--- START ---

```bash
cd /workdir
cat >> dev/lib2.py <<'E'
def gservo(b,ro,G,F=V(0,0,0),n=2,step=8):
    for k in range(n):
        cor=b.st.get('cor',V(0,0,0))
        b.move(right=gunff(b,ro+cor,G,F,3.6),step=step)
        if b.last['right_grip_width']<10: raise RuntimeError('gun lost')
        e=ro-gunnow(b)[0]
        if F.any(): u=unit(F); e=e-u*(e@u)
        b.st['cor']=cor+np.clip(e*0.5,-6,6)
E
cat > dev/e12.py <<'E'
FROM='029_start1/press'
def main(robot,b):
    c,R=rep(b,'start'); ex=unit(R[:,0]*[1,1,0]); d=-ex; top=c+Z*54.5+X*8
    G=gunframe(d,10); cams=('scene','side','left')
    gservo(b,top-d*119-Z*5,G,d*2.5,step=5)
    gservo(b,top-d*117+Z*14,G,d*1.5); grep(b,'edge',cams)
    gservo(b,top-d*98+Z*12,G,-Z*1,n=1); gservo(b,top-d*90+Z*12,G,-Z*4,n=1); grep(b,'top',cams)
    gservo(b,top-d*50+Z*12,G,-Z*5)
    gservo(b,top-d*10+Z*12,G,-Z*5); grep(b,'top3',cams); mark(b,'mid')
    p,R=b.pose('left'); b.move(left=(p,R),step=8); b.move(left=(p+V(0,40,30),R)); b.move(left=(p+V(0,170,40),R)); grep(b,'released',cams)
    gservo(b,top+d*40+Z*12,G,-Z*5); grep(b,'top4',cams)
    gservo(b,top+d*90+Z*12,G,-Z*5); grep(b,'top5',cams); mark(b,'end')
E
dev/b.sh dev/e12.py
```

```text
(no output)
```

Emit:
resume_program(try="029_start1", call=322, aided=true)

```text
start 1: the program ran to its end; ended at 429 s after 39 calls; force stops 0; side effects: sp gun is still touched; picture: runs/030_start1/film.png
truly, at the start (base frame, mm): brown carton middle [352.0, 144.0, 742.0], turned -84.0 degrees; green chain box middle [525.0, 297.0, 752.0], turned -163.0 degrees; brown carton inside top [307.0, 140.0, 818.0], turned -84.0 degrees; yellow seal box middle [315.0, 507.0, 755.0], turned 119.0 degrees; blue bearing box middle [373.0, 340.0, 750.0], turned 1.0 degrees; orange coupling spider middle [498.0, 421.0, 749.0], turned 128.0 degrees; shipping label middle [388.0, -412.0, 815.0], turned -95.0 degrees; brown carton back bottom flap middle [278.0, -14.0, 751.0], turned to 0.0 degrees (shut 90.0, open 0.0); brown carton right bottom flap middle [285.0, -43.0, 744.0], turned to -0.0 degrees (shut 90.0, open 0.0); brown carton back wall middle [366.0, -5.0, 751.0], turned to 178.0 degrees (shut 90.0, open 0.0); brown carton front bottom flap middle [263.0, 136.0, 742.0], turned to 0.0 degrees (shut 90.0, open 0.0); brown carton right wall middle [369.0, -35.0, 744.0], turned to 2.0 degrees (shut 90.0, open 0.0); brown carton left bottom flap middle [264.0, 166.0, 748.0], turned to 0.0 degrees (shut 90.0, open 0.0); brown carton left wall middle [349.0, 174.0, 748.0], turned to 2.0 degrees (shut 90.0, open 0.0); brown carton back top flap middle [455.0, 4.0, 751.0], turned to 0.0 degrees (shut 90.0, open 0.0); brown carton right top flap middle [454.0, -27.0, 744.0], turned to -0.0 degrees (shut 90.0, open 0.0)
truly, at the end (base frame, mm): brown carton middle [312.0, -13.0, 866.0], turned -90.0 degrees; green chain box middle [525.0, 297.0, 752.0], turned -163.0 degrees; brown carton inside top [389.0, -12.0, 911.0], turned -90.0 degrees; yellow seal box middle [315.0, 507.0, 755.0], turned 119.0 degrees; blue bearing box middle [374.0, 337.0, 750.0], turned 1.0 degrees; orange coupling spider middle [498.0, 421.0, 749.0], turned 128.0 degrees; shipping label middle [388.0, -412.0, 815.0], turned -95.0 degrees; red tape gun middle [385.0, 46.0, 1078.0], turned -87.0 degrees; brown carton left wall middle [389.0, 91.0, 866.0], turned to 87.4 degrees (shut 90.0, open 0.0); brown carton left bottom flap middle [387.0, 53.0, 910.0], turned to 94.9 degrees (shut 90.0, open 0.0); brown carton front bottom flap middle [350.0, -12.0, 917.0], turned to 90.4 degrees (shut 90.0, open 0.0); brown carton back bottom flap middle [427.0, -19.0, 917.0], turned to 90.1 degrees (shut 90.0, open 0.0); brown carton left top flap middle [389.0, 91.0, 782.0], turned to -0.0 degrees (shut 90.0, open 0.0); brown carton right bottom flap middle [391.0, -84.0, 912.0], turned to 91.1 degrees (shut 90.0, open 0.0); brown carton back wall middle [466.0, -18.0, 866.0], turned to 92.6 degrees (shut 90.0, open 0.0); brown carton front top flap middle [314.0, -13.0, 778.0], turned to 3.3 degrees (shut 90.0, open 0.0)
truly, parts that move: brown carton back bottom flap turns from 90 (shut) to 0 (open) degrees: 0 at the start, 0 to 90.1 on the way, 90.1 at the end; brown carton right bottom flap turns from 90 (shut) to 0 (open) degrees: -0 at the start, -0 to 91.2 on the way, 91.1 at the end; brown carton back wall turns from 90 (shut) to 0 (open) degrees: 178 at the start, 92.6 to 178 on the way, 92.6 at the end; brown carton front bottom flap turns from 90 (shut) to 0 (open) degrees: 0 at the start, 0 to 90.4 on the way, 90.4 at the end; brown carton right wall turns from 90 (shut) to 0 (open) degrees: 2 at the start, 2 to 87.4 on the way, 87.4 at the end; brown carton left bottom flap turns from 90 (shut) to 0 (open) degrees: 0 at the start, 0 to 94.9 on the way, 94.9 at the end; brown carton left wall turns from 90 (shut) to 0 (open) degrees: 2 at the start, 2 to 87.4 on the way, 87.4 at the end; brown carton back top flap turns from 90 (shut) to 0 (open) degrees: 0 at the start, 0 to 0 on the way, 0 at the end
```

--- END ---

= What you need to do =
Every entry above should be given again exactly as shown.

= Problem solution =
```bash
cd /workdir
cat >> dev/lib2.py <<'E'
def gservo(b,ro,G,F=V(0,0,0),n=2,step=8):
    for k in range(n):
        cor=b.st.get('cor',V(0,0,0))
        b.move(right=gunff(b,ro+cor,G,F,3.6),step=step)
        if b.last['right_grip_width']<10: raise RuntimeError('gun lost')
        e=ro-gunnow(b)[0]
        if F.any(): u=unit(F); e=e-u*(e@u)
        b.st['cor']=cor+np.clip(e*0.5,-6,6)
E
cat > dev/e12.py <<'E'
FROM='029_start1/press'
def main(robot,b):
    c,R=rep(b,'start'); ex=unit(R[:,0]*[1,1,0]); d=-ex; top=c+Z*54.5+X*8
    G=gunframe(d,10); cams=('scene','side','left')
    gservo(b,top-d*119-Z*5,G,d*2.5,step=5)
    gservo(b,top-d*117+Z*14,G,d*1.5); grep(b,'edge',cams)
    gservo(b,top-d*98+Z*12,G,-Z*1,n=1); gservo(b,top-d*90+Z*12,G,-Z*4,n=1); grep(b,'top',cams)
    gservo(b,top-d*50+Z*12,G,-Z*5)
    gservo(b,top-d*10+Z*12,G,-Z*5); grep(b,'top3',cams); mark(b,'mid')
    p,R=b.pose('left'); b.move(left=(p,R),step=8); b.move(left=(p+V(0,40,30),R)); b.move(left=(p+V(0,170,40),R)); grep(b,'released',cams)
    gservo(b,top+d*40+Z*12,G,-Z*5); grep(b,'top4',cams)
    gservo(b,top+d*90+Z*12,G,-Z*5); grep(b,'top5',cams); mark(b,'end')
E
dev/b.sh dev/e12.py
```

```text
(no output)
```

Emit:
resume_program(try="029_start1", call=322, aided=true)

```text
start 1: the program ran to its end; ended at 429 s after 39 calls; force stops 0; side effects: sp gun is still touched; picture: runs/030_start1/film.png
truly, at the start (base frame, mm): brown carton middle [352.0, 144.0, 742.0], turned -84.0 degrees; green chain box middle [525.0, 297.0, 752.0], turned -163.0 degrees; brown carton inside top [307.0, 140.0, 818.0], turned -84.0 degrees; yellow seal box middle [315.0, 507.0, 755.0], turned 119.0 degrees; blue bearing box middle [373.0, 340.0, 750.0], turned 1.0 degrees; orange coupling spider middle [498.0, 421.0, 749.0], turned 128.0 degrees; shipping label middle [388.0, -412.0, 815.0], turned -95.0 degrees; brown carton back bottom flap middle [278.0, -14.0, 751.0], turned to 0.0 degrees (shut 90.0, open 0.0); brown carton right bottom flap middle [285.0, -43.0, 744.0], turned to -0.0 degrees (shut 90.0, open 0.0); brown carton back wall middle [366.0, -5.0, 751.0], turned to 178.0 degrees (shut 90.0, open 0.0); brown carton front bottom flap middle [263.0, 136.0, 742.0], turned to 0.0 degrees (shut 90.0, open 0.0); brown carton right wall middle [369.0, -35.0, 744.0], turned to 2.0 degrees (shut 90.0, open 0.0); brown carton left bottom flap middle [264.0, 166.0, 748.0], turned to 0.0 degrees (shut 90.0, open 0.0); brown carton left wall middle [349.0, 174.0, 748.0], turned to 2.0 degrees (shut 90.0, open 0.0); brown carton back top flap middle [455.0, 4.0, 751.0], turned to 0.0 degrees (shut 90.0, open 0.0); brown carton right top flap middle [454.0, -27.0, 744.0], turned to -0.0 degrees (shut 90.0, open 0.0)
truly, at the end (base frame, mm): brown carton middle [312.0, -13.0, 866.0], turned -90.0 degrees; green chain box middle [525.0, 297.0, 752.0], turned -163.0 degrees; brown carton inside top [389.0, -12.0, 911.0], turned -90.0 degrees; yellow seal box middle [315.0, 507.0, 755.0], turned 119.0 degrees; blue bearing box middle [374.0, 337.0, 750.0], turned 1.0 degrees; orange coupling spider middle [498.0, 421.0, 749.0], turned 128.0 degrees; shipping label middle [388.0, -412.0, 815.0], turned -95.0 degrees; red tape gun middle [385.0, 46.0, 1078.0], turned -87.0 degrees; brown carton left wall middle [389.0, 91.0, 866.0], turned to 87.4 degrees (shut 90.0, open 0.0); brown carton left bottom flap middle [387.0, 53.0, 910.0], turned to 94.9 degrees (shut 90.0, open 0.0); brown carton front bottom flap middle [350.0, -12.0, 917.0], turned to 90.4 degrees (shut 90.0, open 0.0); brown carton back bottom flap middle [427.0, -19.0, 917.0], turned to 90.1 degrees (shut 90.0, open 0.0); brown carton left top flap middle [389.0, 91.0, 782.0], turned to -0.0 degrees (shut 90.0, open 0.0); brown carton right bottom flap middle [391.0, -84.0, 912.0], turned to 91.1 degrees (shut 90.0, open 0.0); brown carton back wall middle [466.0, -18.0, 866.0], turned to 92.6 degrees (shut 90.0, open 0.0); brown carton front top flap middle [314.0, -13.0, 778.0], turned to 3.3 degrees (shut 90.0, open 0.0)
truly, parts that move: brown carton back bottom flap turns from 90 (shut) to 0 (open) degrees: 0 at the start, 0 to 90.1 on the way, 90.1 at the end; brown carton right bottom flap turns from 90 (shut) to 0 (open) degrees: -0 at the start, -0 to 91.2 on the way, 91.1 at the end; brown carton back wall turns from 90 (shut) to 0 (open) degrees: 178 at the start, 92.6 to 178 on the way, 92.6 at the end; brown carton front bottom flap turns from 90 (shut) to 0 (open) degrees: 0 at the start, 0 to 90.4 on the way, 90.4 at the end; brown carton right wall turns from 90 (shut) to 0 (open) degrees: 2 at the start, 2 to 87.4 on the way, 87.4 at the end; brown carton left bottom flap turns from 90 (shut) to 0 (open) degrees: 0 at the start, 0 to 94.9 on the way, 94.9 at the end; brown carton left wall turns from 90 (shut) to 0 (open) degrees: 2 at the start, 2 to 87.4 on the way, 87.4 at the end; brown carton back top flap turns from 90 (shut) to 0 (open) degrees: 0 at the start, 0 to 0 on the way, 0 at the end
```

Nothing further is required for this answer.